GC23K-1236
Using Imaging Spectrometry to Identify Crops in California’s Central Valley

Tuesday, 15 December 2015
Poster Hall (Moscone South)
Sarah Shivers, University of California Santa Barbara, Santa Barbara, CA, United States and Dar A Roberts, University of California, Santa Barbara, CA, United States
Abstract:
With a growing global population, limited resources and a changing climate, understanding and monitoring the distribution of our food and water resources is essential to their sustainability. Regional food yield estimates and water resource accounting are dependent upon accurate agricultural records. Crop mapping provides farmers, managers, and policymakers the information necessary to anticipate annual food supplies and water demands by better understanding the distribution of species. While on the ground crop accounting usually happens yearly at the county level and requires significant time and labor inputs, remote sensing has the potential to map crops and monitor their health over a greater spatial area with more frequent time intervals.

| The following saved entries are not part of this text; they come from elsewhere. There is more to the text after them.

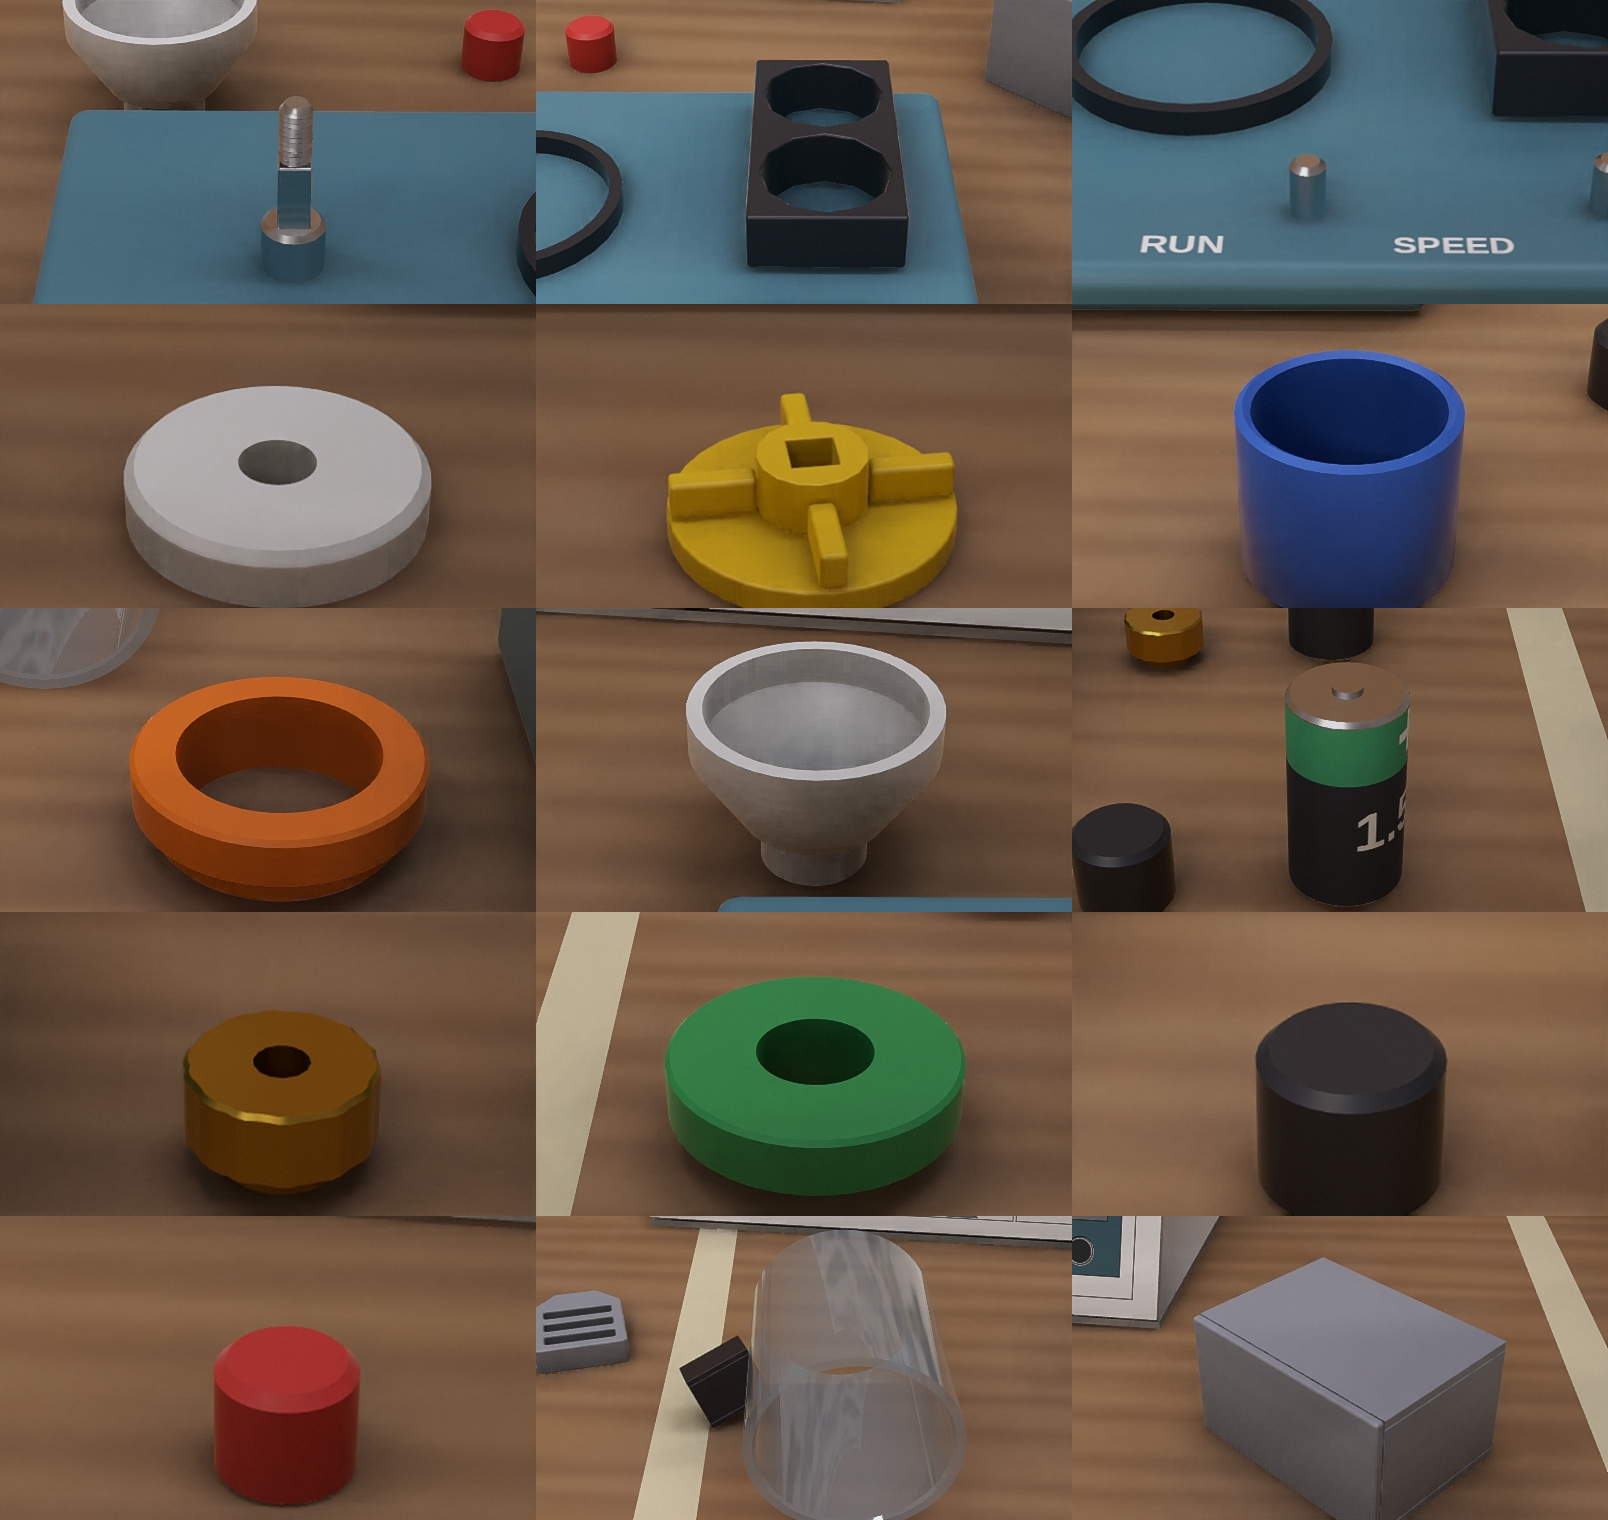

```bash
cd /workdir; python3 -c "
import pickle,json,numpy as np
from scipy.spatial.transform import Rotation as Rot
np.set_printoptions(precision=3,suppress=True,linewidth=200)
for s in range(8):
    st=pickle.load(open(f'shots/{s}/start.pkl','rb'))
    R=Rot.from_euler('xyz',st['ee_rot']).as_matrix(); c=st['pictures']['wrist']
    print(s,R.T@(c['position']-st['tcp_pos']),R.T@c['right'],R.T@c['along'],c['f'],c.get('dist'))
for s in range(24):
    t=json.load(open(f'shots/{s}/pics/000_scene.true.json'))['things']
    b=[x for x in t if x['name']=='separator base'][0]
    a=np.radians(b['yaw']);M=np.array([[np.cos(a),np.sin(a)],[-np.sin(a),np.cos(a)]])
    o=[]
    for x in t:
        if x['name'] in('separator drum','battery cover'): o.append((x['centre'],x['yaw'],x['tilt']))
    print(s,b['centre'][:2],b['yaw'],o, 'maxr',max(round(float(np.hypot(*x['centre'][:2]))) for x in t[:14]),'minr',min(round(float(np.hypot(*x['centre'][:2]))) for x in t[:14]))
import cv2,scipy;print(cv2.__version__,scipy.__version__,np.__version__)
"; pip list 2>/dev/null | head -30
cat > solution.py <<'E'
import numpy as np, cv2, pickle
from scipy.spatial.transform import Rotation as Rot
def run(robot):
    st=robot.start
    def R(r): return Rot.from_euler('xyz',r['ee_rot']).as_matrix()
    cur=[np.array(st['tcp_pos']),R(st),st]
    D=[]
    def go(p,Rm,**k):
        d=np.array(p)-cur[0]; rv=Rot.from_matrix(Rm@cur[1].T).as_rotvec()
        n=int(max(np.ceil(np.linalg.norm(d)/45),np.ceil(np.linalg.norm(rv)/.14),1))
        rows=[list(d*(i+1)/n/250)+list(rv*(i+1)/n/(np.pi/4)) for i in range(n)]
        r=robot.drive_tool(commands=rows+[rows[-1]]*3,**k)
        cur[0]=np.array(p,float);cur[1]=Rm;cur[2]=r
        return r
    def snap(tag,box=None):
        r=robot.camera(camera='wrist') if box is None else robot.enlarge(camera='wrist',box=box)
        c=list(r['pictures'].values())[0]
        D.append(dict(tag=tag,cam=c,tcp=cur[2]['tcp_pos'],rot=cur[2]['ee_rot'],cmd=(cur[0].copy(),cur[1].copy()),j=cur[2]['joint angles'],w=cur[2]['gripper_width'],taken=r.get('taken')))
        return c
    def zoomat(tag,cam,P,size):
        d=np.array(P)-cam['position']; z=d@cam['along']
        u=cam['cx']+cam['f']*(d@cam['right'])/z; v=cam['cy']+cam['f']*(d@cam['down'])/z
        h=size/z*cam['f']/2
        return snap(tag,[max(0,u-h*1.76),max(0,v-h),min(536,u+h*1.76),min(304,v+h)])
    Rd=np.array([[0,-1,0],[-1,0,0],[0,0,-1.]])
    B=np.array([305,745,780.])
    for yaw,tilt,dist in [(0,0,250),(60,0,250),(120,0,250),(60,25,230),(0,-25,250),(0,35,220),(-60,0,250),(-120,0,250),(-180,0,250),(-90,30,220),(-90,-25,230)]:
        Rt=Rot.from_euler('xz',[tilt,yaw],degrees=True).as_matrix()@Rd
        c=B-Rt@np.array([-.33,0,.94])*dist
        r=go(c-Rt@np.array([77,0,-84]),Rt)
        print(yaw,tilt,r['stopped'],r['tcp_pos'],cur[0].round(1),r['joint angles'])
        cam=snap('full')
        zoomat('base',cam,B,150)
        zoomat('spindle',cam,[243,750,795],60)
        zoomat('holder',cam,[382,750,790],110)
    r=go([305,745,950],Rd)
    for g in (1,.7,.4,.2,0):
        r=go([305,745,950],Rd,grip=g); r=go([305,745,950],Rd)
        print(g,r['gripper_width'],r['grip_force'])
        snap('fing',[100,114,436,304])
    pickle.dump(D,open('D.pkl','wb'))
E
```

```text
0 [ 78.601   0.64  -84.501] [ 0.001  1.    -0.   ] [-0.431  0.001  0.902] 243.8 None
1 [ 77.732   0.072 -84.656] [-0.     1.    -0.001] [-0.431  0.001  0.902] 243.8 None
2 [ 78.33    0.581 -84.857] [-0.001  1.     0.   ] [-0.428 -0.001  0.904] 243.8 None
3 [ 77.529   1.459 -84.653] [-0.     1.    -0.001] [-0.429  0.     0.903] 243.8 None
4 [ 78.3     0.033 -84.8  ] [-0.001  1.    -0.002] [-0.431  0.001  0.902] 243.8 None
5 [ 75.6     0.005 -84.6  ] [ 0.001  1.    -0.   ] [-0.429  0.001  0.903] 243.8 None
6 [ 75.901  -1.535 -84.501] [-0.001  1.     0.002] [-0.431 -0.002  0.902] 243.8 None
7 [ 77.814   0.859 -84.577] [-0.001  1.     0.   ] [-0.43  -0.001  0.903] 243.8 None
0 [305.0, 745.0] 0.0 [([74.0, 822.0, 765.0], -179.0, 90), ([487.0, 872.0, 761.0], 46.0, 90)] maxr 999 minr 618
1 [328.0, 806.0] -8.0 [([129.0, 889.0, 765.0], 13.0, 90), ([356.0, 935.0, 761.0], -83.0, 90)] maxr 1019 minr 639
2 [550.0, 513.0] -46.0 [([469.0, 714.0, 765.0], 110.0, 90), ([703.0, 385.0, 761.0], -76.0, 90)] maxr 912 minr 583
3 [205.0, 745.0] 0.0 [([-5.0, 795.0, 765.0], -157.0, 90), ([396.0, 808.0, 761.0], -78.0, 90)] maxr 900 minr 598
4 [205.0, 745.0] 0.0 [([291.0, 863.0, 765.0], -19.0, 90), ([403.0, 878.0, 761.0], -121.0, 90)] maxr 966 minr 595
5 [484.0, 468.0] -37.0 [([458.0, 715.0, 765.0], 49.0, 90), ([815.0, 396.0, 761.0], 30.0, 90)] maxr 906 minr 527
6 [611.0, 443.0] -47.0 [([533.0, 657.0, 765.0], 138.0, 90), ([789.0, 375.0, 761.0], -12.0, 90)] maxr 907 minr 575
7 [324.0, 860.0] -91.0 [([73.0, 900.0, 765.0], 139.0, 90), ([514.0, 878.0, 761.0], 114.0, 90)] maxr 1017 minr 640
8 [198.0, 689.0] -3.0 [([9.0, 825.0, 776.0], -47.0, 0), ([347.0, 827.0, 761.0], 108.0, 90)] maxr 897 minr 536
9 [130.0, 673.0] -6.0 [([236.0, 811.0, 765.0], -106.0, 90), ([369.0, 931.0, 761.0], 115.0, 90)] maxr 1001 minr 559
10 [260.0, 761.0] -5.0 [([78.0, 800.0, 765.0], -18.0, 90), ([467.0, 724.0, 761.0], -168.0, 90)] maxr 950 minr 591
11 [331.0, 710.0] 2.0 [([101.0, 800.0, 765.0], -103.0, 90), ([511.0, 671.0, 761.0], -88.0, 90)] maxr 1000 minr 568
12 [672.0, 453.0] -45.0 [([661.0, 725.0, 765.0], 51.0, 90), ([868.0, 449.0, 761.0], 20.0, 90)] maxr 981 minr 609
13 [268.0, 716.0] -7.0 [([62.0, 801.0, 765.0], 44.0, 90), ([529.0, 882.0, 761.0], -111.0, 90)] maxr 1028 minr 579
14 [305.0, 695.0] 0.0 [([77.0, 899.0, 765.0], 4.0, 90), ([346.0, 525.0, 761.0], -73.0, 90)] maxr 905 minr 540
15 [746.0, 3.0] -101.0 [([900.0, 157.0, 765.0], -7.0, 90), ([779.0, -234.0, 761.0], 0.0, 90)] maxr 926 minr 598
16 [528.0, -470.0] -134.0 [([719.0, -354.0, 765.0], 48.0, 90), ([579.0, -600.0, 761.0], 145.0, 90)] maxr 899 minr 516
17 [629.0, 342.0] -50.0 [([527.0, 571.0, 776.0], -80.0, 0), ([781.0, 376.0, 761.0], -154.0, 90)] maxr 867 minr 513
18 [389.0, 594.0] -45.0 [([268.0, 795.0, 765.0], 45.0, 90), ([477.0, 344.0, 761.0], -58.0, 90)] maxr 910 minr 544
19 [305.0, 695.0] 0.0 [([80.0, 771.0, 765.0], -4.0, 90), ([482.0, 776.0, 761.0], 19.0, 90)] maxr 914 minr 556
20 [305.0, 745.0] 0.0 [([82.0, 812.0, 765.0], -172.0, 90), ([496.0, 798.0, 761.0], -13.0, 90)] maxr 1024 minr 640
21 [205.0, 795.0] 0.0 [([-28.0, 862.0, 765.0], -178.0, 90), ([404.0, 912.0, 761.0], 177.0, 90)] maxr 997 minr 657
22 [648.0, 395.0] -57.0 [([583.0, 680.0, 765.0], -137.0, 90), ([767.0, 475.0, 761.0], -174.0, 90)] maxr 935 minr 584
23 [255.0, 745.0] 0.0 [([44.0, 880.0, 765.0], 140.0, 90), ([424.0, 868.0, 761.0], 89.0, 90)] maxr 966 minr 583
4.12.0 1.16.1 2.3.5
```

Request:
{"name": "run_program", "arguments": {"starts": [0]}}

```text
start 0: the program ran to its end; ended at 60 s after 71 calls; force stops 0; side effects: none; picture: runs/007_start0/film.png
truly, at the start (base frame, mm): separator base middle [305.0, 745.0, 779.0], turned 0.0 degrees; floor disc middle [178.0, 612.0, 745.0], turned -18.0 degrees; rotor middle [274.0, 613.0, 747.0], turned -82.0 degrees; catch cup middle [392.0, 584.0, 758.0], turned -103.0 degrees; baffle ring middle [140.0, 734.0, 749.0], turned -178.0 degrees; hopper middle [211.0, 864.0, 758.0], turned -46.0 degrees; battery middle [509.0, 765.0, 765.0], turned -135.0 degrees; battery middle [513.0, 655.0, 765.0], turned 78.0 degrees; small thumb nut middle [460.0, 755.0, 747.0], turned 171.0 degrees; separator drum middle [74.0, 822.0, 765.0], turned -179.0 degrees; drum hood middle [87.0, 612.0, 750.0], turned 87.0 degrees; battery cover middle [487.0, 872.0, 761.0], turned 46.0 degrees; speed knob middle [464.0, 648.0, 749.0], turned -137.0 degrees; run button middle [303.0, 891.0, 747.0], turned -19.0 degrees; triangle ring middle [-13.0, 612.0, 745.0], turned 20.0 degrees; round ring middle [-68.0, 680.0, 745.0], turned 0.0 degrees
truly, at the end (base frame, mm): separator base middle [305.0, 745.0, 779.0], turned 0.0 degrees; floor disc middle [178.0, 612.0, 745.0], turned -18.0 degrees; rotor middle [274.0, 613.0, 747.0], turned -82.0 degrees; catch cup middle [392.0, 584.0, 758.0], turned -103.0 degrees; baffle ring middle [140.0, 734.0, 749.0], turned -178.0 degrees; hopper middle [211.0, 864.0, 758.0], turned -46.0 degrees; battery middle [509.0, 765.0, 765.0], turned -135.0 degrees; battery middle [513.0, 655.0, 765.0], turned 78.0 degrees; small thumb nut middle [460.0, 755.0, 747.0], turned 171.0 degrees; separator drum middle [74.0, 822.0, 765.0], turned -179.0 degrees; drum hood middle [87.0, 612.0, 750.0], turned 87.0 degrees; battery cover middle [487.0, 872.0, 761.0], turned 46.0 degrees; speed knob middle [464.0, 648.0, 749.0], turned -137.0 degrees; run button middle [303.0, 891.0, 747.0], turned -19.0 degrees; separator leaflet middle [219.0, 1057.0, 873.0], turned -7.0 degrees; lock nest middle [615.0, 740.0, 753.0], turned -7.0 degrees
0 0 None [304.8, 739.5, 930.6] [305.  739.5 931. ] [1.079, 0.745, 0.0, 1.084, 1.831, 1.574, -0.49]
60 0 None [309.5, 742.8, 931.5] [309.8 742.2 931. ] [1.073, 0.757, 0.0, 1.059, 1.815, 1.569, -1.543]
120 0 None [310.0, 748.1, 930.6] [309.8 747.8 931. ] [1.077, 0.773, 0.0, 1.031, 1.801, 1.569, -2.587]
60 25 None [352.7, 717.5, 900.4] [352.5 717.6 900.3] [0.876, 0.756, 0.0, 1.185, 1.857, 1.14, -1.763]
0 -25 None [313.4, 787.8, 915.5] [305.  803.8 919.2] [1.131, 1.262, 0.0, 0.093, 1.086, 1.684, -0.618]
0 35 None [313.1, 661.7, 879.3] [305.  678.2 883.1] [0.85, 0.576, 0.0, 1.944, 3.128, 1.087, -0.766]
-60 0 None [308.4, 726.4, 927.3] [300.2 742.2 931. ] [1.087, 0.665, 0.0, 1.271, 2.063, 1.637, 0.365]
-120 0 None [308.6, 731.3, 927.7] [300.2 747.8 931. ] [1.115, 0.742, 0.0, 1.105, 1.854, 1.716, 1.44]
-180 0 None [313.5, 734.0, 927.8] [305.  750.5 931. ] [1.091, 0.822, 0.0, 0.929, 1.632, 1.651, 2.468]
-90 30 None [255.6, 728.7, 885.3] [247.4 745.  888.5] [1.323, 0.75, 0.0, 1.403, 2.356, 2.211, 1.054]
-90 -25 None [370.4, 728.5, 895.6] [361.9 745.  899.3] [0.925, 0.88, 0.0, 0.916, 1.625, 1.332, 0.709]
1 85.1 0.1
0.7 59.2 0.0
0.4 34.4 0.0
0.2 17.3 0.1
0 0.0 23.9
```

Specifically, imaging spectrometers have the capability to produce imagery at high spectral and spatial resolutions, which may allow for differentiation of crops at the field-level scale. In this research 14 crop species and soil were classified in Kern County, California using canonical discriminant analysis (CDA) and Multiple Endmember Spectral Mixture Analysis (MESMA) on airborne visible/infrared imaging spectrometer (AVIRIS) imagery from June 2013. Imagery was then degraded to Landsat spectral resolution and reclassified for comparison. Results with the AVIRIS imagery show an overall accuracy of 69.0% using MESMA and 89.4% using CDA with nine out of fourteen crop species showing user and producer errors under ten percent. Lower accuracy was found for OLI data. This research illustrates great potential for field-level crop mapping with imaging spectrometry.